The support framework has been expanded to cover property conversions, moving beyond new construction projects. Government subsidies now apply to entrepreneurs purchasing existing state properties for hotel conversion, broadening opportunities across the hospitality spectrum. Additionally, tourist fees of up to 62,000 sums ($5 daily per tourist) have been eliminated in most regions, remaining only in Tashkent, regional centers, and designated special zones.

Technology sector receives major investment boost

Uzbekistan’s IT landscape is experiencing remarkable growth, with over 600 active startups currently operating in the country. These ventures have attracted a record-breaking $264 million in foreign investment over recent months — a fourfold increase compared to the previous year’s performance. Building on this momentum, the government has committed $100 million to transform 100 startup companies into globally competitive enterprises through advanced technology implementation.

The ambitious technology roadmap targets the monetization of thousands of young entrepreneurs’ ideas, with 200 startups expected to enter international markets. Government support will cover expenses for financial and marketing services provided by external experts, reducing barriers for emerging tech companies. A new entrepreneurial championship will select 100 promising ideas, each receiving investments of up to 1 billion sums ($80,000).

Digital commerce expansion creates new opportunities

The digital marketplace revolution in Uzbekistan shows impressive scaling, with the number of e-commerce platforms growing from 24 to 163 over the past three years. Entrepreneurs and craftsmen have successfully adapted to online sales channels, prompting requests for VAT refund mechanisms similar to traditional export transactions. President Mirziyoyev has directed relevant agencies to develop and approve appropriate procedures for this initiative.

The financial technology sector will receive dedicated attention through a five-year strategy designed to increase fintech startup numbers and establish an “open banking” system facilitating collaboration between financial institutions and IT companies. Investment volumes in startup projects are projected to increase tenfold in the coming years, with banks already allocating $6 billion for entrepreneurship financing this year alone. By 2026, $1 billion will be designated specifically for small and medium enterprises under preferential terms.

Strategic implications for international business expansion

These comprehensive support measures present significant opportunities for international companies operating in construction, hospitality, and interior design sectors.
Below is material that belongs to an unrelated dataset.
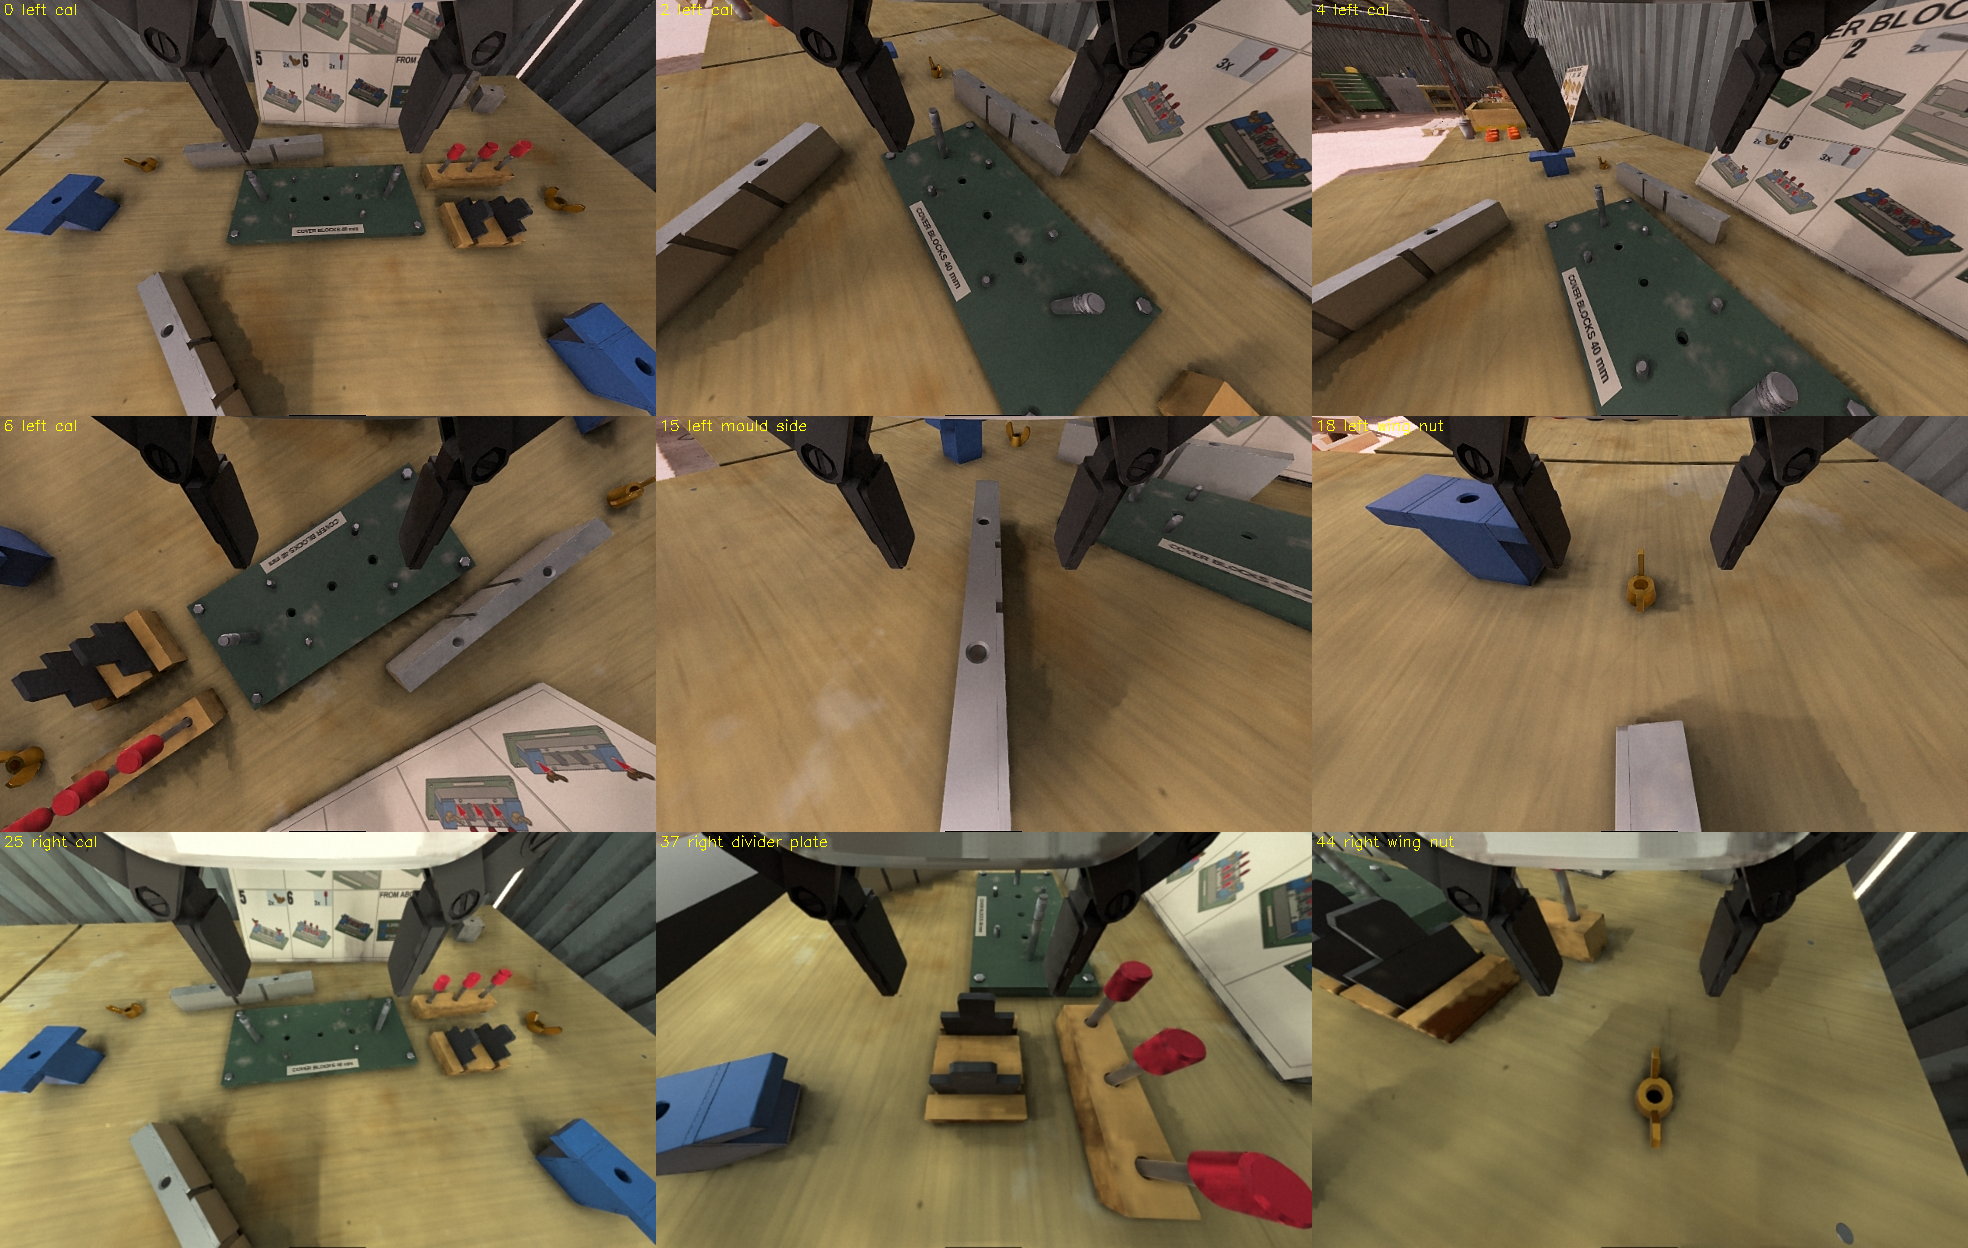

The land allocation model particularly benefits foreign hotel chains and hospitality brands seeking cost-effective market entry, with government co-investment reducing initial capital requirements while providing local partnership advantages. Construction companies specializing in hospitality infrastructure can leverage preferential lending conditions and the guaranteed demand from 5,000 hectares of development projects.

International furniture and interior design companies will find expanding opportunities as the hotel construction boom creates substantial demand for furnishing and design services. The government’s commitment to building 108 new hotels, 375 family guest houses, and 123 hostels over the coming period generates a predictable pipeline for suppliers of hospitality furnishing solutions. Additionally, the focus on improving service quality through annual competitions with $1 million prize funds indicates growing emphasis on international hospitality standards.

For technology companies and digital service providers, Uzbekistan’s rapid startup ecosystem growth and government investment commitments create partnership opportunities in fintech, e-commerce platforms, and digital banking solutions. The open banking initiative and 10-fold investment growth projection suggest a market ready for international technology transfer and joint venture opportunities, particularly for companies with expertise in financial technology and digital commerce infrastructure.